池の上には天女が立っていた。夕日が後光のように差していて、意志の強そうな目がこちらを優しげに見つめていた。
「言うたであろう? これが妾の本来の姿じゃ」
声は少し低くなったが、間違いなくあの女の子だ。妖精から天女になった彼女に思わず感嘆のため息が漏れた。
「な、なんで……」
「お兄ちゃん?」
震える声に怪訝に思い隣を見る。お兄ちゃんは顔を真っ赤にしたかと思えば、力が抜けたようにへたり込んだ。
「そんな……人間じゃなかったなんて……」
頭を抱えてぶつぶつと項垂れているお兄ちゃんを、私と同じようにまじまじと見ていた女性が「おぉ!」と何かに気づいたように手を打った。

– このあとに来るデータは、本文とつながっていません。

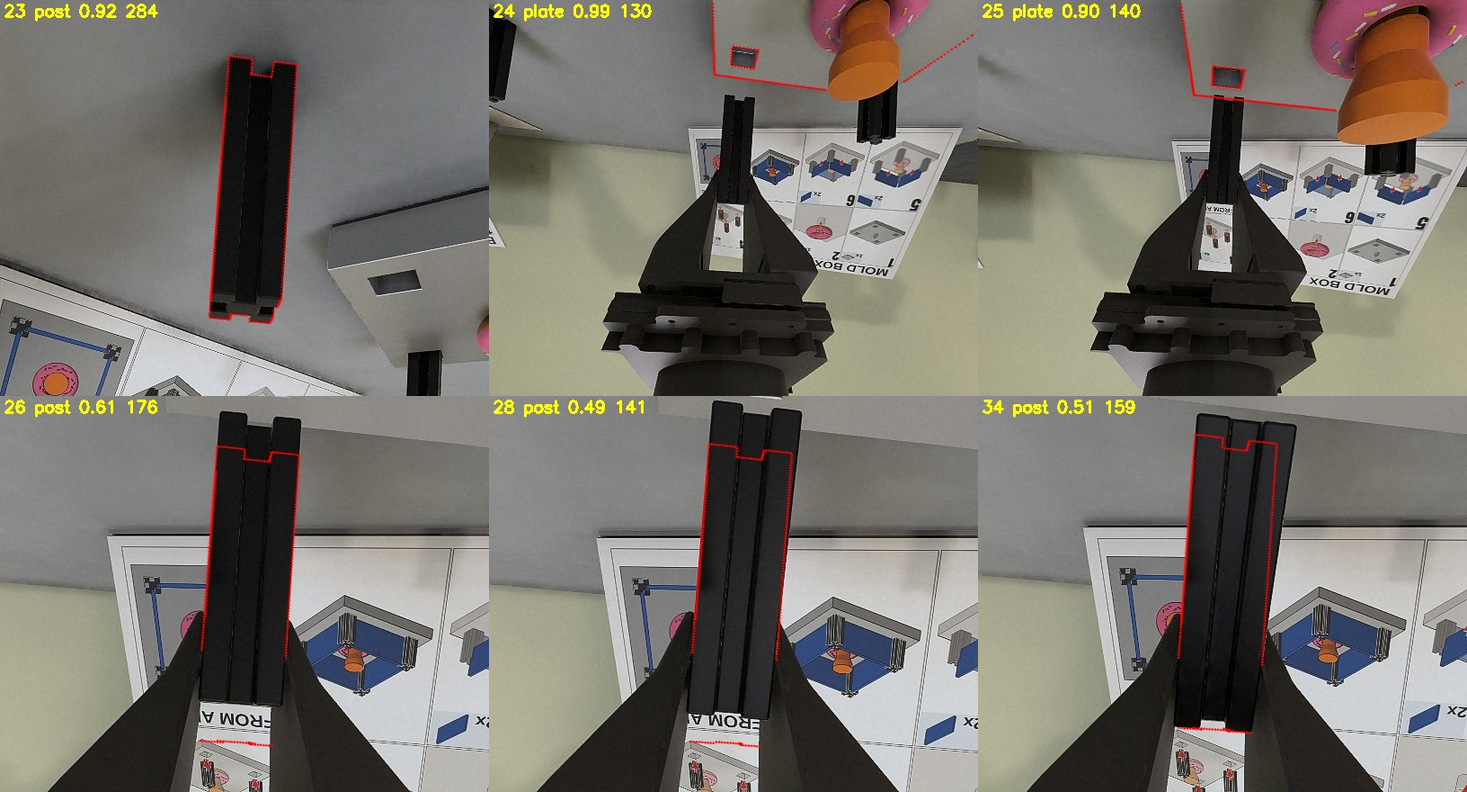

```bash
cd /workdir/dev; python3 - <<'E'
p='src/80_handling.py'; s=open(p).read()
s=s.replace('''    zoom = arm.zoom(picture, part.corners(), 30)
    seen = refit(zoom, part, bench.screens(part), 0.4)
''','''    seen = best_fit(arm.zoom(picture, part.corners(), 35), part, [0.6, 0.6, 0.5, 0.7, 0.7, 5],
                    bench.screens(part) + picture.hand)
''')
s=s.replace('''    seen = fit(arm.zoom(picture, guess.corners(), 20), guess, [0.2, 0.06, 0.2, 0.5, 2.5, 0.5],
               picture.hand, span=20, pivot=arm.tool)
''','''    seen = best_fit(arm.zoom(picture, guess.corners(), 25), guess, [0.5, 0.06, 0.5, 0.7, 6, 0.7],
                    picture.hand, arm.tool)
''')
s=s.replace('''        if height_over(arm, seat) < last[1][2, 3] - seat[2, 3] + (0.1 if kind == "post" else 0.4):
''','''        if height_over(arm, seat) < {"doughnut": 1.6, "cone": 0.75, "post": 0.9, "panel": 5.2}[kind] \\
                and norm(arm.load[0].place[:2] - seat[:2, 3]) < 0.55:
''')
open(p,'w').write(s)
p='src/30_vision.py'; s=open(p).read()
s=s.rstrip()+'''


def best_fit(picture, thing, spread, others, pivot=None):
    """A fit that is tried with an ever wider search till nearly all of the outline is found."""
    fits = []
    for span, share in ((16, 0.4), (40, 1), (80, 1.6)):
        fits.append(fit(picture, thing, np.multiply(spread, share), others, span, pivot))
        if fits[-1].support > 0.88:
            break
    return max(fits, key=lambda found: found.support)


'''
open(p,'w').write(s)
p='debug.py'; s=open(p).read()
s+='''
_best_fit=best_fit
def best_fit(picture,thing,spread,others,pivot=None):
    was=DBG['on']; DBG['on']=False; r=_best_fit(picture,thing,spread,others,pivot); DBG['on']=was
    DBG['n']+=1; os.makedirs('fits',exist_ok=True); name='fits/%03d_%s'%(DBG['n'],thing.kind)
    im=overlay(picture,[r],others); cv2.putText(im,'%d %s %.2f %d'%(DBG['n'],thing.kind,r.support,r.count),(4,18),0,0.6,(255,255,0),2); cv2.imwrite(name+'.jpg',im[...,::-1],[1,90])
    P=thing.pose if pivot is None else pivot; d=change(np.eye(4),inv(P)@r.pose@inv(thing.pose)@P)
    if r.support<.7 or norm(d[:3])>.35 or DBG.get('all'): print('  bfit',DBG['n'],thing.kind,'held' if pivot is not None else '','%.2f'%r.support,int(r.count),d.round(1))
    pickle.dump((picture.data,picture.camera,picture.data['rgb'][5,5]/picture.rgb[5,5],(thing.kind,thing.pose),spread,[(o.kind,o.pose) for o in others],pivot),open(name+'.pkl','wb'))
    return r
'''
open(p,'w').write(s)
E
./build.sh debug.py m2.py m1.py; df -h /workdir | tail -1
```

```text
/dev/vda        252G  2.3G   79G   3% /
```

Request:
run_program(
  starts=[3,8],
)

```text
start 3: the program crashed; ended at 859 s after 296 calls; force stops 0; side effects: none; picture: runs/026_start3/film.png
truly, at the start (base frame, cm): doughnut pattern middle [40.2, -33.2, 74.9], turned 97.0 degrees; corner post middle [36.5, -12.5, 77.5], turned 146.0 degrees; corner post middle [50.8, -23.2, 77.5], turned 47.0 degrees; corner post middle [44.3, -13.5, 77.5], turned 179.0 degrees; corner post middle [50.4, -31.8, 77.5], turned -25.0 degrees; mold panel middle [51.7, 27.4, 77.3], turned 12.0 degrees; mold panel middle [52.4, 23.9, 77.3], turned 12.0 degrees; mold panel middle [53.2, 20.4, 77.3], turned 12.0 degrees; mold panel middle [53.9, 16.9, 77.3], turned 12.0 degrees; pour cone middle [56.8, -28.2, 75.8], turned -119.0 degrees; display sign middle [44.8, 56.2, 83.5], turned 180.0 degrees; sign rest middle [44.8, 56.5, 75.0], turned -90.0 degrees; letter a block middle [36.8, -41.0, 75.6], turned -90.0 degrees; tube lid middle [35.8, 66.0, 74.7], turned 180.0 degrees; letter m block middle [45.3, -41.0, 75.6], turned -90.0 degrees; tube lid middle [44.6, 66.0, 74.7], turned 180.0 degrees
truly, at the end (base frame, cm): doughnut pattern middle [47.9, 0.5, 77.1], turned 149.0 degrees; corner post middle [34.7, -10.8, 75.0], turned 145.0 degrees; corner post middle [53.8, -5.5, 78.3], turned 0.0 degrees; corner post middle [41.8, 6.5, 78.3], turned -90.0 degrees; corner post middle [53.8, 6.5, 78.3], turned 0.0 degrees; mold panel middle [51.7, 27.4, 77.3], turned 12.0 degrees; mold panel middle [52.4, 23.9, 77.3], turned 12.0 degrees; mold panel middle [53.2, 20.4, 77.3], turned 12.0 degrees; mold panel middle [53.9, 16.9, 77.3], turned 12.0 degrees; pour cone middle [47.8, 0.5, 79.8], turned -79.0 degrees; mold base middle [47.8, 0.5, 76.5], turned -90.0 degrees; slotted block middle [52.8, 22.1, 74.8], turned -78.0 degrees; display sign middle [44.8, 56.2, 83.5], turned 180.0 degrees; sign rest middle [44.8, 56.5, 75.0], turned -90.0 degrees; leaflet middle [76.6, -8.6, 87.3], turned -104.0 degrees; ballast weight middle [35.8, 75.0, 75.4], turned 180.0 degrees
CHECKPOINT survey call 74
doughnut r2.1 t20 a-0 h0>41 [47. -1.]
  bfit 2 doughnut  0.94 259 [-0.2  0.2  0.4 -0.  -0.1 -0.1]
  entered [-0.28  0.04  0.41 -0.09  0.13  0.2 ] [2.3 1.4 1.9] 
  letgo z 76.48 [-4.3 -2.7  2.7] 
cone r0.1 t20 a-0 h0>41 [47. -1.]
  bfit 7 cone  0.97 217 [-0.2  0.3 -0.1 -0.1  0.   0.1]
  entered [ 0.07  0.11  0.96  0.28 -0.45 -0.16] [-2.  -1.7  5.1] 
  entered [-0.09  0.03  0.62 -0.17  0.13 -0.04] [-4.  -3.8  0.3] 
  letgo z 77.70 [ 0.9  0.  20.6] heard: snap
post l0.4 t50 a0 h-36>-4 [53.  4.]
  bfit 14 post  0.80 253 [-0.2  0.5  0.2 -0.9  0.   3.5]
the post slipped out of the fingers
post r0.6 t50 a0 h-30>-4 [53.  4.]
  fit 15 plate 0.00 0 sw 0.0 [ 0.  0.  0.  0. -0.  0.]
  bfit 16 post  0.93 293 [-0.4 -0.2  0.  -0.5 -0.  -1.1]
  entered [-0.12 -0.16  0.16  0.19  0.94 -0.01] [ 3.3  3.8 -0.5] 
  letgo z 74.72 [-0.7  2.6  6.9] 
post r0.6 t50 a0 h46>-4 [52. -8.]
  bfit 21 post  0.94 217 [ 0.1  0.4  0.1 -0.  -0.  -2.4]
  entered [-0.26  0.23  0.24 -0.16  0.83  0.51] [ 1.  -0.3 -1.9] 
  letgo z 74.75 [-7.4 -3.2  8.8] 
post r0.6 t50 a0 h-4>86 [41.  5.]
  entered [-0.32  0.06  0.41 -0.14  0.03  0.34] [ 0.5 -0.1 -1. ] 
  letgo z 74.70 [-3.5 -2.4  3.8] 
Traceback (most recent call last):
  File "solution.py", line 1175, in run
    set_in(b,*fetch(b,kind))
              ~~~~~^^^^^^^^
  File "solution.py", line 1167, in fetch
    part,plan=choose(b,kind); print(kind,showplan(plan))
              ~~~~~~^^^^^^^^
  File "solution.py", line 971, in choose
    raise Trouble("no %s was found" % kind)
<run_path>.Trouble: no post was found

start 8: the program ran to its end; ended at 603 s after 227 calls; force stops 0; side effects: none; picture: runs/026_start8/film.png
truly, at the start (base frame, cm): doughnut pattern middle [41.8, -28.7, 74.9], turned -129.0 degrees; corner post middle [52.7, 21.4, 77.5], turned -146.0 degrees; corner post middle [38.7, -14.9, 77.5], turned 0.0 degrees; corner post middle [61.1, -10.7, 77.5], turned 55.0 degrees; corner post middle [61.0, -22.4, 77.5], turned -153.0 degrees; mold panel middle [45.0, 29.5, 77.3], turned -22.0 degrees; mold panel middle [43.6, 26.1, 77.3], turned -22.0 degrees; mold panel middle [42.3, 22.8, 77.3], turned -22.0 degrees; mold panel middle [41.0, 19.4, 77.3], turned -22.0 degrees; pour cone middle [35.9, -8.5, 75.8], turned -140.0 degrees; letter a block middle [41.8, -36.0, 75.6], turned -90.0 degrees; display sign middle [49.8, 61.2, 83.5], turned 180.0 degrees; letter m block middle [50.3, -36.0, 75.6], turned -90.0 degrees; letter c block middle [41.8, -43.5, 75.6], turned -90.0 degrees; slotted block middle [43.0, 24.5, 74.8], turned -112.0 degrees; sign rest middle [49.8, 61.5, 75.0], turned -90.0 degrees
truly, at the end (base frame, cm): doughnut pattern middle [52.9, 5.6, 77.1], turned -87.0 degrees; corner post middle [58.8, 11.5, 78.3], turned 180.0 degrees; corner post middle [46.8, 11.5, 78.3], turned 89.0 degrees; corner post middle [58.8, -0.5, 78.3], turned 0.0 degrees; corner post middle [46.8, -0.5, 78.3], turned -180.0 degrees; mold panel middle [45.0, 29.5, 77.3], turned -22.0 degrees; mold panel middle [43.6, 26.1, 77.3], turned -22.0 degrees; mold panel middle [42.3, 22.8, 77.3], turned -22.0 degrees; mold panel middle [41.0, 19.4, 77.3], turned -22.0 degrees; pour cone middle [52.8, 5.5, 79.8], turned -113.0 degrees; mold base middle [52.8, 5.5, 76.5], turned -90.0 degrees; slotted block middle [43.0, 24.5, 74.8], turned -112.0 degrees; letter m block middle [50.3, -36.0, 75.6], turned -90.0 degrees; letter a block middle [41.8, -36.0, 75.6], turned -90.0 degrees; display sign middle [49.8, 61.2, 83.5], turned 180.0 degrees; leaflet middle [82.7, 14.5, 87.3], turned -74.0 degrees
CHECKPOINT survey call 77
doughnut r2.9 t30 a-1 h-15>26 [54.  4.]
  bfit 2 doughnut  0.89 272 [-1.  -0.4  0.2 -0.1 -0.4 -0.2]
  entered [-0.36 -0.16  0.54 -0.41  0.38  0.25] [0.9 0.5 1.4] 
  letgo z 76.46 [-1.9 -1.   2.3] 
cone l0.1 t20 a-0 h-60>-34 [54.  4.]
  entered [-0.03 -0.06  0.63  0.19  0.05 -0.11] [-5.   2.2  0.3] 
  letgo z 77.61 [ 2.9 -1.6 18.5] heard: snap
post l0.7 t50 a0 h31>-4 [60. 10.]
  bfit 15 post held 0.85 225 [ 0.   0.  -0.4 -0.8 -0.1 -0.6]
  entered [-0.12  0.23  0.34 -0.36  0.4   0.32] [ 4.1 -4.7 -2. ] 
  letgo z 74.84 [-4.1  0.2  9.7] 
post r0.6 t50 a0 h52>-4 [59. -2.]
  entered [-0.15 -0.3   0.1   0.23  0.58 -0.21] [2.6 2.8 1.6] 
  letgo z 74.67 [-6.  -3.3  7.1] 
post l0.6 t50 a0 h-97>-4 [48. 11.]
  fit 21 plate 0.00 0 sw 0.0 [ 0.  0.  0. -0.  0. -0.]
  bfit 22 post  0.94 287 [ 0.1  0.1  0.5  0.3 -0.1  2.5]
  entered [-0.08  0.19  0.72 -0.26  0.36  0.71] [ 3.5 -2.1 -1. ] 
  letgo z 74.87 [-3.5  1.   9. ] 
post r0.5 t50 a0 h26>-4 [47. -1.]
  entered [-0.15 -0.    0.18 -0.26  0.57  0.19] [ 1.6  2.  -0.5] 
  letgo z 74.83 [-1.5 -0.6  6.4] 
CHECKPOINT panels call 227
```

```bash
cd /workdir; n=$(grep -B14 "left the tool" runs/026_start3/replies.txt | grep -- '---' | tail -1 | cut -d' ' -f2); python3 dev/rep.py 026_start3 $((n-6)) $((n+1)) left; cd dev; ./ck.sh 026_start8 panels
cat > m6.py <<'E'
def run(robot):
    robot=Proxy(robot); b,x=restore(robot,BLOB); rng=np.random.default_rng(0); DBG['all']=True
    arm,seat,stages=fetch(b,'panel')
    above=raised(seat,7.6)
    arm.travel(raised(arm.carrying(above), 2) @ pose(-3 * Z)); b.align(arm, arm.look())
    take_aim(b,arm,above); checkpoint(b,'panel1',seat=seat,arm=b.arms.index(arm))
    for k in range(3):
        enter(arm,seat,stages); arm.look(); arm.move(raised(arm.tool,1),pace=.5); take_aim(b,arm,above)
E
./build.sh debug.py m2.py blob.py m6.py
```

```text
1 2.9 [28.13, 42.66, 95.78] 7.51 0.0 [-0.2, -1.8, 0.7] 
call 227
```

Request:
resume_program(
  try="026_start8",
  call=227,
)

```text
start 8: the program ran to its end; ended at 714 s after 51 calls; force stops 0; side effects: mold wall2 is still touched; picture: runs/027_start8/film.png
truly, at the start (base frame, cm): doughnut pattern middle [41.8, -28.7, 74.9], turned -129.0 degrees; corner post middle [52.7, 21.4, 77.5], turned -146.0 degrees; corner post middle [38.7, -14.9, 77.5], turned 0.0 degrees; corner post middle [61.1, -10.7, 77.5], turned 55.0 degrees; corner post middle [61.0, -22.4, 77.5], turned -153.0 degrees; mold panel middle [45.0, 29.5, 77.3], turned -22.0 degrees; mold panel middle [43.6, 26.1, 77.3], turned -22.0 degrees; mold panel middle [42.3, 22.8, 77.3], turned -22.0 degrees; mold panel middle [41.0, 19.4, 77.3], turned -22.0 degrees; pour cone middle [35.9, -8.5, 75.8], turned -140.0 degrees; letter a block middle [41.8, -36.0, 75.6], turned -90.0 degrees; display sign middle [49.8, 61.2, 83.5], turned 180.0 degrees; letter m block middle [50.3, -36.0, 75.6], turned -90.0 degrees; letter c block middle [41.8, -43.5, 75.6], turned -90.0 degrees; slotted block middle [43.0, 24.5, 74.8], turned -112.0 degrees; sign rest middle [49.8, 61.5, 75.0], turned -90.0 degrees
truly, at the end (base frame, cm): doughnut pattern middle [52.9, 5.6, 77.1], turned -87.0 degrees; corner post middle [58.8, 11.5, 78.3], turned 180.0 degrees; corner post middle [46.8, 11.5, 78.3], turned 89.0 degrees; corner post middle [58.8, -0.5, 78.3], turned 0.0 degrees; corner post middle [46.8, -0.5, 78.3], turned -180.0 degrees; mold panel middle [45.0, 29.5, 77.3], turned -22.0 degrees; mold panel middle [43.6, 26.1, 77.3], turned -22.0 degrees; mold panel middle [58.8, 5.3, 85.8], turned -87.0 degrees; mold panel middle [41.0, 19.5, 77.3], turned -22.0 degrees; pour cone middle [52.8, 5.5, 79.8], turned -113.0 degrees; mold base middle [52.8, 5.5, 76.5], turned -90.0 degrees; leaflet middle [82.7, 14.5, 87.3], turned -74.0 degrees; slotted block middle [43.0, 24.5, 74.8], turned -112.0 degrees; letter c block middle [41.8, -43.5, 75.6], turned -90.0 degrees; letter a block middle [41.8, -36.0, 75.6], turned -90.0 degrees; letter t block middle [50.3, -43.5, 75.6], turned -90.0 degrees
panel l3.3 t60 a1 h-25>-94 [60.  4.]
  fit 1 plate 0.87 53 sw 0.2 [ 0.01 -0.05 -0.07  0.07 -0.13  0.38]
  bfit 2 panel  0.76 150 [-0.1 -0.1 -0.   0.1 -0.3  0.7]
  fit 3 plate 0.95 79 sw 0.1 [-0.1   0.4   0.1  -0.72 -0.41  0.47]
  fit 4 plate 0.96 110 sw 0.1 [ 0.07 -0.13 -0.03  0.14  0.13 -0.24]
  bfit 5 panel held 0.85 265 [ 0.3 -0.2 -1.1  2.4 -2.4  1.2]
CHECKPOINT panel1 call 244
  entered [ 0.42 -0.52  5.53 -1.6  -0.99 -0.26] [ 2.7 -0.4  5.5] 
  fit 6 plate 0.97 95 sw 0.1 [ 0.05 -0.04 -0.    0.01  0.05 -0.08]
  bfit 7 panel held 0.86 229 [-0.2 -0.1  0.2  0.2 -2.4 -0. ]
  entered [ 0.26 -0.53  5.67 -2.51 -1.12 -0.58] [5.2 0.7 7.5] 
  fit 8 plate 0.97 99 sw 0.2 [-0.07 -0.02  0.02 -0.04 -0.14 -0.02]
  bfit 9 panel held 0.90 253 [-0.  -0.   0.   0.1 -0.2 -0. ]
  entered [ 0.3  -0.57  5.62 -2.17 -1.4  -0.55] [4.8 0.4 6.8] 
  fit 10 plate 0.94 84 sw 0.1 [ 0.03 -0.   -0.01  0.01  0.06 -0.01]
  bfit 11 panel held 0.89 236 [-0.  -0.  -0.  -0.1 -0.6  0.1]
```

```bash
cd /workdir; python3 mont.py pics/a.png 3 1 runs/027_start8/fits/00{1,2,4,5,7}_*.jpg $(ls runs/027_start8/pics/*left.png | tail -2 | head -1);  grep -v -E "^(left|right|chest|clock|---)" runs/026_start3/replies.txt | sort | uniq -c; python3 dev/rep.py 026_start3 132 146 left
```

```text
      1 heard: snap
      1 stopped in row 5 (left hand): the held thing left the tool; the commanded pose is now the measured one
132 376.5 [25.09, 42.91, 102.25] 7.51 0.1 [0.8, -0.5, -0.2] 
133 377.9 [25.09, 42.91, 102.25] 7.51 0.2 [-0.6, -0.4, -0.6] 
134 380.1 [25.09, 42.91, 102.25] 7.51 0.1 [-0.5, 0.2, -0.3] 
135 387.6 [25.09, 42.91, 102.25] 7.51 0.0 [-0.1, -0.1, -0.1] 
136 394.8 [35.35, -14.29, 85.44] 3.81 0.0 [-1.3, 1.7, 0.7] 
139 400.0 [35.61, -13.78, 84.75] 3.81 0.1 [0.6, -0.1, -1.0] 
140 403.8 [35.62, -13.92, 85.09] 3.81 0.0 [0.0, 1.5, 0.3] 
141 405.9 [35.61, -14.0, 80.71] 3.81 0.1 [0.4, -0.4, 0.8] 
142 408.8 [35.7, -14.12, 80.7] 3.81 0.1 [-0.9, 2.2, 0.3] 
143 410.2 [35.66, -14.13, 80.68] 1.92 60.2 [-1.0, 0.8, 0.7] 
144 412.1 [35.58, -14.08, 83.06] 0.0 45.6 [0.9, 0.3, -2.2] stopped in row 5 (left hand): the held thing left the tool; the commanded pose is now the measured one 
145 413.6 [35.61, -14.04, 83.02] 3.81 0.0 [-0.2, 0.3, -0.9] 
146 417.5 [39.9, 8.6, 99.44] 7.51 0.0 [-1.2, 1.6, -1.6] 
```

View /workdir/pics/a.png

「お前あの時の童か! しばらく見ないうちにずいぶん大きくなったものだ」
「えっと、お兄ちゃんのこと前から知ってたんですか?」
「うむ。妾のことを見える人の子などそうおらぬからよく覚えておる。妾に求婚した童だから特にな」
「へぇ~。お兄ちゃんが求婚を……って求婚!?」
びっくりして叫ぶと彼女は頷いた。
「うむ。桜の花びらを差し出して、大人になったら結婚して欲しいとずいぶんと愛らしことを言うておった」
「違う! 俺は人だと思って! それに次に会った時に答えるって言って、あれから一度だって姿を見せたことなかったじゃないか」
「すまぬすまぬ。うたた寝のつもりであったがちょっと長かったらしいの」
「十年はちょっとじゃない!」
必死に抗議している兄ちゃんにお母さんが言っていたことを思い出した。子供のころ突然お兄ちゃんがここの桜が嫌いになった理由も察する。
「彼女に振られたと思ったからなのね……」
それにあの言い分だと、大人にいいようにあしらわれたと思ったからなのだろう。
自覚があるかは分からないが、今も未練がある言動で詰め寄っているお兄ちゃんに、私は今日一日の疑問もどうでもよくなり早く帰りたいな、と遠い目をした。